= Independence Association of Puerto Rico =

Political organization whose members favored Puerto Rican independence

The Independence Association of Puerto Rico (Asociación Independentista) was a political organization whose members favored Puerto Rican independence and which played an important role in the formation of the Puerto Rican Nationalist Party. It was active from 1920 until 1922.

==History==

In 1920, Dr. Leopoldo Figueroa became disillusioned with the Union Party of Puerto Rico's leadership and together with José S. Alegría (father of Ricardo Alegría) and Eugenio Font Suárez co-founded the Independence Association (Asociación Independentista).

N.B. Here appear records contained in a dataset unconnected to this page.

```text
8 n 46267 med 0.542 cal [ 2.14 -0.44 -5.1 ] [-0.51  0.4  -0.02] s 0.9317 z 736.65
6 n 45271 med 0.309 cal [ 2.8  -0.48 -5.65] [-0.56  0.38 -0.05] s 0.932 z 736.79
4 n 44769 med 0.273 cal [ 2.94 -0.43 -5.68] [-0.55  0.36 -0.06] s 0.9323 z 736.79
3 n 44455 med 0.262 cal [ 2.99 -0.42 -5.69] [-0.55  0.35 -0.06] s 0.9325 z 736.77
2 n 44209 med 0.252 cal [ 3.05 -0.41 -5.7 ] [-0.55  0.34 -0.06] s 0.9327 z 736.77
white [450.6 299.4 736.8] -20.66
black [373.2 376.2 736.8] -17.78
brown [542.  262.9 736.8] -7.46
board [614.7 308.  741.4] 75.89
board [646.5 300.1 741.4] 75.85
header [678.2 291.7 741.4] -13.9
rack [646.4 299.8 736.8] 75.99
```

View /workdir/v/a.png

José Coll y Cuchí, who belonged to the Union Party of Puerto Rico, felt that the Union Party was not doing enough for the cause of Puerto Rican independence and together with his followers quit the party and founded the Nationalist Association of Puerto Rico (Asociación Nacionalista de Puerto Rico) in San Juan in 1919.

The Nationalist Association had a youth group called the "Juventud Nacionalista" (Nationalist Youth) which was at that time presided by José Paniagua. The Nationalist Youth was then composed of students from the University of Puerto Rico and High School students.

On September 17, 1922, the Independence Association merged with Coll y Cuchí's Nationalist Association of Puerto Rico and the Nationalist Youth (Juventud Nacionalista) political organizations to form the Puerto Rican Nationalist Party.